Jeremy Sheffler and Jason Callahan already were booked for six months when they took over Peabody Sausage House as co-owners in June. The partners have only gotten busier since then.

The business is booked through 2021 and is scheduling into 2022. The backlog has forced them to decrease how many advance orders they are accepting, Sheffler said.

“I think we’re going to cut back on appointment right now,” he said. “There’s no reason to be booking hogs that aren’t born yet. I mean, we’ll still book them, but less.”

People are taking an interest in becoming more educated and buying meat directly from wholesalers, Sheffler said, which makes him confident in maintaining the trend.

“I foresee it staying this way,” he said. “We take a lot of new customers who have never done this before.

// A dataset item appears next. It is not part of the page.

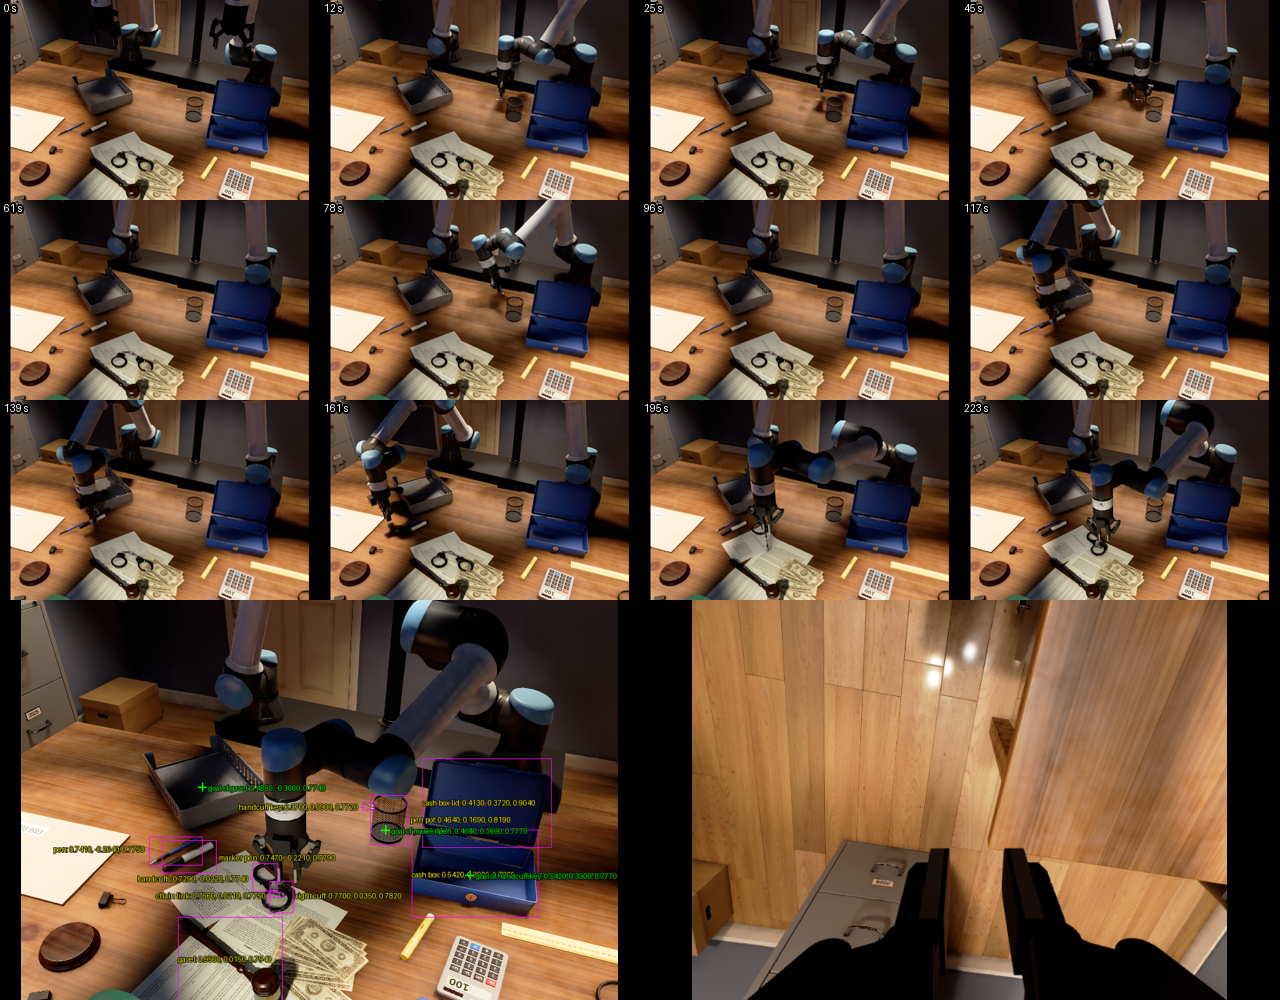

I’ve noticed a lot of that in the last few months, and they love the experience. We try to make it as easy as possible because I know it can be intimidating if you don’t know what you’re doing.”

Peabody Sausage House isn’t alone in seeing more demand.

Burdick Meat Market, which is booked for six months, has customers traveling from as far as Dodge City, owner Dan Hageberg said.

“It’s kind of nice to have the business,” he said. “It’s just strange to have all these people who all of a sudden decided they had to have meat because they changed from what they used to do.”

People are willing to travel 2½ hours or more because they are unable to get in at their local meat lockers, Hageberg said.

“They just keep going further out,” he said. “Everybody just keeps reaching out further until they find a place that can get them in.”

He estimates his business is processing a full cow more of beef per day than before COVID-19. Hageberg also is taking in more venison, which he says is partially because not all meat lockers process deer.

Peabody Sausage House had to adapt to handle its increased production, Sheffler said. That included updating much of its equipment.

“How can we use modern technology to get this thing running smoother?” he said. “We’ve implemented a lot of new technology and new ways to do things. I’m always looking at the new best thing; I want this thing to run more efficiently.”

Having more work also meant more than doubling staff. Peabody Sausage House went from having two employees when Sheffler and Callahan took over, to employing seven people.

“I’d like to add more eventually,” Sheffler said. “We have a lot of big plans for the future. It’s just that you can’t eat an elephant in one bite, you have to keep nibbling at it.”

The biggest limit for Hageberg is how much space he has available.

“I have about all the people right now that I can keep busy,” he said. “That’s where it all comes down to.”